Кто-то из земляков ударил кулаком по столу. Из-за двери потекла тишина.
– Я прошу вас, – зашептал отец, – я прошу вас, господин…
Леонтий перебил папу папиным голосом:
– …господин Шерстобитов, – я прошу вас оставить мой дом… Так, что ли?!
– Нет, зачем же так крайне резко? – сказал растерянно папа, – так же, должно быть, как Ипполит, когда дядя студент спросил его в лоб о курении. – В столовой готовится чай…
– Нет, совсем не резко, но логично, – сказал Шерстобитов безразличным голосом. – Я сейчас оденусь и уйду. Скажите на всякий случай вашей местной полиции, чтобы особенно меня не трогали и не трепали, – все-таки я у вас ночь ночевал… Дайте мне две папиросы, ибо свои я выкурил, а эти две будем считать лекарством…
Ипполиту показалось, что под ним поплыл сундук.
Дядя продолжал:
– Будем считать их лекарством… Я оденусь сейчас и пойду искать себе в городе крышу. Если хотите, можете также пойти со мною к жандарму и к исправнику, – как их? – Цветков и Бабенин? – я должен представиться им, а вы сдадите меня с рук на руки…
Папа – почти рысью, поддерживая обеими руками халат на животе, никак не заметив Ипполита, – пробежал в спальню. Он крикнул из спальни:
– Ипполит, возьми, отнеси папирос дяде!..
Дядя Леонтий, по воле которого папа бегал за папиросами, как Ипполит, – дядя Леонтий был необъясним и великолепен.
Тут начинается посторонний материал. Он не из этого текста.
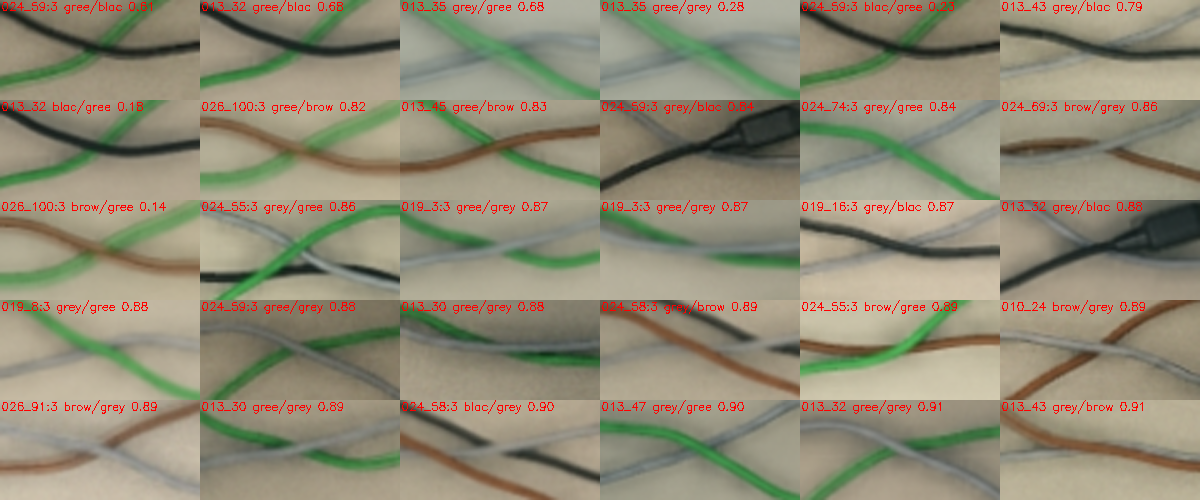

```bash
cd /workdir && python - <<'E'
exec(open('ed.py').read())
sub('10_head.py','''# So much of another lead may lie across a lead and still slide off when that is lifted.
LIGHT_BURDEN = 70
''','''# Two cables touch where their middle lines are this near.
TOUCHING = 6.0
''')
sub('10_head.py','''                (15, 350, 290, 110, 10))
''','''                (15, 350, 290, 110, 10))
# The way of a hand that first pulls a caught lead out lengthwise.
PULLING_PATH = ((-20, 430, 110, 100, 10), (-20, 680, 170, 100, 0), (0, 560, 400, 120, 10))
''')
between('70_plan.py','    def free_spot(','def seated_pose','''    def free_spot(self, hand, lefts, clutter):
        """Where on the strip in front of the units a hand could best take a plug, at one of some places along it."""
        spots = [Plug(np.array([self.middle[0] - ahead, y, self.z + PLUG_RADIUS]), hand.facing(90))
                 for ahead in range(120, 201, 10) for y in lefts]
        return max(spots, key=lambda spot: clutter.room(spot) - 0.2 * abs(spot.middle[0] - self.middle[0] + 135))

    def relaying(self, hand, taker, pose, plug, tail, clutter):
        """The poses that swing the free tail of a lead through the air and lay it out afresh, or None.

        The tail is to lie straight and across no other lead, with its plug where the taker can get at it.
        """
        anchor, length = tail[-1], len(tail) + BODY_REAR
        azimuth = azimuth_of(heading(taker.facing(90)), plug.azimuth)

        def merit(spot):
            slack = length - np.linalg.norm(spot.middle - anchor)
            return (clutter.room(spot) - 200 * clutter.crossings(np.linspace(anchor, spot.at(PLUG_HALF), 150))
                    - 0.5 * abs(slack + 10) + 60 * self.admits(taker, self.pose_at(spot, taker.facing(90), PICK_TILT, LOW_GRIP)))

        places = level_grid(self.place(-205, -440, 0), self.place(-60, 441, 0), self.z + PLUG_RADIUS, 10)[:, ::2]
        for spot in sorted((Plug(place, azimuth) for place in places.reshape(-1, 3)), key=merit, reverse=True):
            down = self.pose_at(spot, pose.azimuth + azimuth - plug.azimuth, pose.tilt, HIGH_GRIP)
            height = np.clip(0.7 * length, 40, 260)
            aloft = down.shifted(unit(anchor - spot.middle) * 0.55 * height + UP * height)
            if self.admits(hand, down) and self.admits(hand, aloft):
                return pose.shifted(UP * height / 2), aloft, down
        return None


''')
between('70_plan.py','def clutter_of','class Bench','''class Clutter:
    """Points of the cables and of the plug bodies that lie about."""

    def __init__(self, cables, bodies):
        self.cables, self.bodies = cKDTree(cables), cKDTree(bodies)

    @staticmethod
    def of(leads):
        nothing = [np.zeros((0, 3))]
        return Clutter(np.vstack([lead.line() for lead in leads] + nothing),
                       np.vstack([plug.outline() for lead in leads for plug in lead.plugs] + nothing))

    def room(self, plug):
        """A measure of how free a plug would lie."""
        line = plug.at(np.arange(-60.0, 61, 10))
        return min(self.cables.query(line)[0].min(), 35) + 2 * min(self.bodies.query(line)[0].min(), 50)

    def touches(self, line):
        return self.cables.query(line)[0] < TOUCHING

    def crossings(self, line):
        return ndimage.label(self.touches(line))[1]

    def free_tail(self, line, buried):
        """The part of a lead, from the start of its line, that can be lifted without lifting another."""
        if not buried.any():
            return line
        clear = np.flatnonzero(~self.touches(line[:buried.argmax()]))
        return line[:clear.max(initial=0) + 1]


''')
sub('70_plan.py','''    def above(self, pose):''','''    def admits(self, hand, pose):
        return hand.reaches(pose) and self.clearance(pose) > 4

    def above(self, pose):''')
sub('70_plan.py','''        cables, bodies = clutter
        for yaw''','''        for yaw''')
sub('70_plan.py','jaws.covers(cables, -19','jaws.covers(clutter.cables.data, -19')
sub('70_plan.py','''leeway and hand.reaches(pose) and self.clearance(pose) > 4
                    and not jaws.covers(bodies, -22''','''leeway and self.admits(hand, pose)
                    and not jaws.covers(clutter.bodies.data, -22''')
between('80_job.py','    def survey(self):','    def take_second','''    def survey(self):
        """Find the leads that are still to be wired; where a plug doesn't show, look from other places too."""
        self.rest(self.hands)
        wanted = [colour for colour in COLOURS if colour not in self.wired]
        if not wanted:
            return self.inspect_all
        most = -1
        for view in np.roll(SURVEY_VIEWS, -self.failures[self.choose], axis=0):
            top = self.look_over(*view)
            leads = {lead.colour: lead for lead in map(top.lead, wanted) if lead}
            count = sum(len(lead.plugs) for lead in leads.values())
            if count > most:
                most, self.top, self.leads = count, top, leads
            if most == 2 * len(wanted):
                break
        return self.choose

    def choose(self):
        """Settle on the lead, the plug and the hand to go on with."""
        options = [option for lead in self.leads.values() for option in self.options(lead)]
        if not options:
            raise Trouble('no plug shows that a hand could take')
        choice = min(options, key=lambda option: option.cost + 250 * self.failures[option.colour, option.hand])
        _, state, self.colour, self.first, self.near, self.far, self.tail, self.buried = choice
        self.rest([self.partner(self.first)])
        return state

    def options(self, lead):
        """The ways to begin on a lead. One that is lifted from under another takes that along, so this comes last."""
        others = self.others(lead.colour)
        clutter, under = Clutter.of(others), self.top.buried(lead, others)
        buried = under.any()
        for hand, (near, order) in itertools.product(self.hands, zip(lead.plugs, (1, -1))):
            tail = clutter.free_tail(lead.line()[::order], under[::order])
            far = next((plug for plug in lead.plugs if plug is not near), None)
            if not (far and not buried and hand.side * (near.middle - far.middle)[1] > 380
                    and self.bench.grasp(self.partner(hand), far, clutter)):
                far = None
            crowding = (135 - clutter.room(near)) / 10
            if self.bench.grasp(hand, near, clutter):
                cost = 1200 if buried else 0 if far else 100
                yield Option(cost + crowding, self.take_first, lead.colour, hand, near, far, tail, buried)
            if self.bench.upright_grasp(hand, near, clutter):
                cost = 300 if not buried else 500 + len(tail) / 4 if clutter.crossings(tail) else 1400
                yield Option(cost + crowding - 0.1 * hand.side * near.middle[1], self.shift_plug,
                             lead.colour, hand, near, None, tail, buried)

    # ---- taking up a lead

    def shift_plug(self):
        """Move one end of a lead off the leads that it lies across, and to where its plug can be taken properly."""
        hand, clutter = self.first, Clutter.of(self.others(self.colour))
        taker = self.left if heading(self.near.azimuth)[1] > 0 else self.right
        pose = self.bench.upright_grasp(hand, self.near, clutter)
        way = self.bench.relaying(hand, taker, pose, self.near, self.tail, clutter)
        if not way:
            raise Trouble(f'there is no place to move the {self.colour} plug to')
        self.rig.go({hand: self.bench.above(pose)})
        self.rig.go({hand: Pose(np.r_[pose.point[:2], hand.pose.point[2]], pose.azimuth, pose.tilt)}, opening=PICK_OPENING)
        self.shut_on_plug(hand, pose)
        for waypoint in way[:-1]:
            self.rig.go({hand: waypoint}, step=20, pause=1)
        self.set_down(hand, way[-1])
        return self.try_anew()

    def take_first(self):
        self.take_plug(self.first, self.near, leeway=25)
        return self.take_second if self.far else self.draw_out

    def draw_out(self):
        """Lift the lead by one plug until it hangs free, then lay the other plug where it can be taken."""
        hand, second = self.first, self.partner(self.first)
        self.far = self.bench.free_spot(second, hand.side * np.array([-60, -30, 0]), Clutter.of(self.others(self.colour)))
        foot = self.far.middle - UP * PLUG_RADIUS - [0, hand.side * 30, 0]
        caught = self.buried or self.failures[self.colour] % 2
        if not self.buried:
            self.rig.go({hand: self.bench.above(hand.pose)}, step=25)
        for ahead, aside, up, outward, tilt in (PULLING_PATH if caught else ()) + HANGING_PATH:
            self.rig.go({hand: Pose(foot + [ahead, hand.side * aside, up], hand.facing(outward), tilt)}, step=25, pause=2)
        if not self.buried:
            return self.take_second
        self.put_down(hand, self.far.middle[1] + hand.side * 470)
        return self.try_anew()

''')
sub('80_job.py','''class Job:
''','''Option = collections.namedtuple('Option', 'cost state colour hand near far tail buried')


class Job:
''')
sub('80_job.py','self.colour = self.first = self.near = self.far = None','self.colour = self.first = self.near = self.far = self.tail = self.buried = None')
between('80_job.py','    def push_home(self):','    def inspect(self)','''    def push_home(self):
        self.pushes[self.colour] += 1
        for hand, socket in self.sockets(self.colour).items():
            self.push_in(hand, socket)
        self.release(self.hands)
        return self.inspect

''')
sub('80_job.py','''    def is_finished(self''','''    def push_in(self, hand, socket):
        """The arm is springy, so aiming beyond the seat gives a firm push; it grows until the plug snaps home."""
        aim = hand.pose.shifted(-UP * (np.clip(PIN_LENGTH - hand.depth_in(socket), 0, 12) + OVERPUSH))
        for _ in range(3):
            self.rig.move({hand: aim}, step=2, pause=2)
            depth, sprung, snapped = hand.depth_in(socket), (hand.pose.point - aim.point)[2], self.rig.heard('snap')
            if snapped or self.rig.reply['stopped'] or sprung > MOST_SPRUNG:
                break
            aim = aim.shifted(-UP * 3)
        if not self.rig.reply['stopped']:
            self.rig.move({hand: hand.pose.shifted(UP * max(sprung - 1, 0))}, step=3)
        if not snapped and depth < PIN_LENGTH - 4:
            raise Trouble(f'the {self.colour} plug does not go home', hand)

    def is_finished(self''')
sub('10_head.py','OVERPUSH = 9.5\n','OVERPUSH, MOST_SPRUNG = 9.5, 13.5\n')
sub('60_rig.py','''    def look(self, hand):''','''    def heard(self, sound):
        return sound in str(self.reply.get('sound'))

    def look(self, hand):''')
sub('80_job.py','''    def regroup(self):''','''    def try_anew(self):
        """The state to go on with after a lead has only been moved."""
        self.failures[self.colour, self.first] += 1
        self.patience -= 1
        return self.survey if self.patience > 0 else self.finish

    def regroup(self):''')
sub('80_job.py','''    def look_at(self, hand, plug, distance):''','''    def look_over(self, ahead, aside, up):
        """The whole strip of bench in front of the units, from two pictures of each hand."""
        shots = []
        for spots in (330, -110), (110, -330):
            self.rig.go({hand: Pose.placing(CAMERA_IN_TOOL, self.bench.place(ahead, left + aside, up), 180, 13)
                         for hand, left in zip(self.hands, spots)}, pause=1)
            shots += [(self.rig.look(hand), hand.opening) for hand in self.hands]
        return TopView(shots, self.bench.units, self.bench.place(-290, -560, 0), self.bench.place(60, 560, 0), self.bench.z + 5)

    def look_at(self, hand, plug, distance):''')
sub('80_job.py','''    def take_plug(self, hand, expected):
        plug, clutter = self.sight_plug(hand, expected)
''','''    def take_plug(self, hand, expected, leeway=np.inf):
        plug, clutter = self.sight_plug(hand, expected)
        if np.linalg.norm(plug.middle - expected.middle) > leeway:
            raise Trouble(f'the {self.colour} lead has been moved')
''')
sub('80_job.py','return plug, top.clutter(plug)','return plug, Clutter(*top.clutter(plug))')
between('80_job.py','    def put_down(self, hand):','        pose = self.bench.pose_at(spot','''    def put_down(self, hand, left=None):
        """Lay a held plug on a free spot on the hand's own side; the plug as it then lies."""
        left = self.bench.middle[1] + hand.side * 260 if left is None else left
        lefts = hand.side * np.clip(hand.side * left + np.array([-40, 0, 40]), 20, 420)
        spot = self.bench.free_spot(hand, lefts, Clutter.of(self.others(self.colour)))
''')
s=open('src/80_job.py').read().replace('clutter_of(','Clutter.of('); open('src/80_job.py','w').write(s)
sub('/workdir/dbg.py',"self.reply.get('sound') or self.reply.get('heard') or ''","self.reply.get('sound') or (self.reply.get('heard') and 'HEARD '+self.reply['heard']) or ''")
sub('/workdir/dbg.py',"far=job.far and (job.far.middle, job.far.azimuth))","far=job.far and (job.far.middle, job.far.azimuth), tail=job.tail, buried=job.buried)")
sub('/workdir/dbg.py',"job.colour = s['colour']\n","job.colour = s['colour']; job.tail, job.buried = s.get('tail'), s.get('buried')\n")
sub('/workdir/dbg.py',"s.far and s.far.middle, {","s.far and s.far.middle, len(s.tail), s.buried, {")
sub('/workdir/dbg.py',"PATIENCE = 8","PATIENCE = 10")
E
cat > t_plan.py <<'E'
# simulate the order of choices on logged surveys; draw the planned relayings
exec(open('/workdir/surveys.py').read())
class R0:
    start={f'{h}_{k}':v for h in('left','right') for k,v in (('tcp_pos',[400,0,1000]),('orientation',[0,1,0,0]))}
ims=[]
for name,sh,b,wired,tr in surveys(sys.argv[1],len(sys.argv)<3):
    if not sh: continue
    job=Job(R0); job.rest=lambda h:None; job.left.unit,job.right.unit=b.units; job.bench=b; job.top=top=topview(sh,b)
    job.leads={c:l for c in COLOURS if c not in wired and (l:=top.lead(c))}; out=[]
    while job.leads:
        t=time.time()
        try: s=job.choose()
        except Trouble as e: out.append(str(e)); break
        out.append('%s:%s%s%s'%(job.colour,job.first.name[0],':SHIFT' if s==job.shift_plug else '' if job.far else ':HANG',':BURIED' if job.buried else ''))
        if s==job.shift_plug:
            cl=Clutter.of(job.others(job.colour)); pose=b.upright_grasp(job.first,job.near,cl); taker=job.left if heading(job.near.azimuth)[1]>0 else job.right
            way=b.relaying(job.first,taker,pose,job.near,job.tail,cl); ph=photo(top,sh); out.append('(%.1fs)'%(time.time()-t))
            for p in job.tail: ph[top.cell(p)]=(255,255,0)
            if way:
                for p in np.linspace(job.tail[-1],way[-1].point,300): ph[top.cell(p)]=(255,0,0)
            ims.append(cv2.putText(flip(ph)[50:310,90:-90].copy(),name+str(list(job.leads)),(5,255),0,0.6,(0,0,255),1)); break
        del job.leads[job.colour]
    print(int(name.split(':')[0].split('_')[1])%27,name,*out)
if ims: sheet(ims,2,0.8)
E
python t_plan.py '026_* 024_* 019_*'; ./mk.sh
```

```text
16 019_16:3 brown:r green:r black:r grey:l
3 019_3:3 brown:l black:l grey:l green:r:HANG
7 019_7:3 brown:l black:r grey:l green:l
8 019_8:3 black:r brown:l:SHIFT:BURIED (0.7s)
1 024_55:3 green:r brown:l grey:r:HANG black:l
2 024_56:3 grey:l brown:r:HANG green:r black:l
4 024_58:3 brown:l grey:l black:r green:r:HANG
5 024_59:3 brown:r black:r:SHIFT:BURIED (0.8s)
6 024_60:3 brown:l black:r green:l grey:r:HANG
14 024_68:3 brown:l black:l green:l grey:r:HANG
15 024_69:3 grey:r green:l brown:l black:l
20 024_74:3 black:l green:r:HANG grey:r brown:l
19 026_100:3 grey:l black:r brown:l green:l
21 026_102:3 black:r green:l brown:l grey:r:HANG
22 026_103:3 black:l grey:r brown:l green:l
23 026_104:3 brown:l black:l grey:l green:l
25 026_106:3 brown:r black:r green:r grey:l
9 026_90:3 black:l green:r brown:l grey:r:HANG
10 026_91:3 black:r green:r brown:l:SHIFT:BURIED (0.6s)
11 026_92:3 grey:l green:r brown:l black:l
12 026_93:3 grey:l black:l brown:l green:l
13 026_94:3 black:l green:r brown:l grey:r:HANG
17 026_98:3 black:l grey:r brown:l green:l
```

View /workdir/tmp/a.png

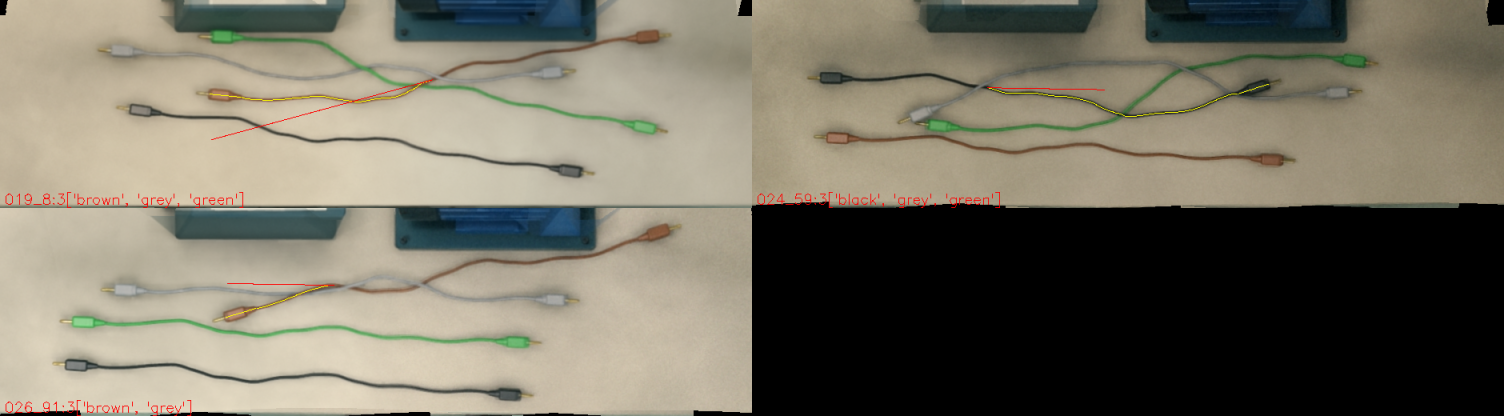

– Дядя Леонтий, – прошептал Ипполит заговорщицки, – а жить вам лучше всего будет у Никиты Сергеевича Молдавского, – там все порядочные люди живут – революционеры…
– Ага. Так… Значит, слово – революционеры – ты знаешь?
– Да…
– Откуда?
– От папы…
– А что это значит?.. – это слово?
– Папа их называет мерзавцами, а из его же слов выходит, что они – порядочные люди…
Дядя Леонтий и папа вместе ушли за калитку. Папа вернулся домой в одиночестве. Папа крикнул из кабинета угрожающим криком:
– Жена, водки!.. Из Маньчжурии пришли опять неприятные вести!..
Глава пятая
«…Именем элементарной человеческой порядочности…»
В городе произошло событие – в город приехал ссыльный – революционер и марксист – и ссыльный марксист поселился у Никиты Сергеевича Молдавского, и революционер ищет частных уроков.
Дамы Бабенина и Шиллер – бывшие артистки – сообщили мужьям за обедами о том, что на прогулке встретили Никиту Сергеевича, а он познакомил их со студентом Шерстобитовым. Бабенин опустил усы в тарелку. Шиллер взволновался, – он рассудил, что если студент Шерстобитов на самом деле революционер, то, стало быть, человек без предрассудков, а значит, положительно относится к гражданским бракам, и, следовательно, его можно пригласить к себе в гости, но надо предварительно пойти к нему с визитом…
Андрей Криворотов, Климентий Обухов, Анюта Колосова вышли уже из того возраста, когда нет ничего замечательней, как в марте следить за течением ручья, за потоком его, как выбивается он из-под дряхлого льда, студеный, прозрачный, отражающий солнце, – идти вдоль ручья, помогать ему в трудных местах, пройти за ручьем через площадь до оврага, до моста, за которым, изъеденные солнцем, дотаивали остатки Порт-Артура, – остановиться на мосту, ибо дальше за ручьем нельзя уже идти, ибо много уже ручьев слилось в овраге, они шумят в стремлении, они уже сильнее Климентия и Андрея, – остановиться на мосту, но мыслями идти за потоком до реки, до Оки, до Волги, до Каспия… а там на Каспии, в жесточайшей жаре, в жарчайшем солнце, быть может, вот эта капля воды, которая только что пробежала под мостом, поднявшись в воздух паром, отнесена будет ветром в Индию Киплинга, – иль возвращена будет ветром – сюда же в небо над Камынском, чтобы заново начать свой путь…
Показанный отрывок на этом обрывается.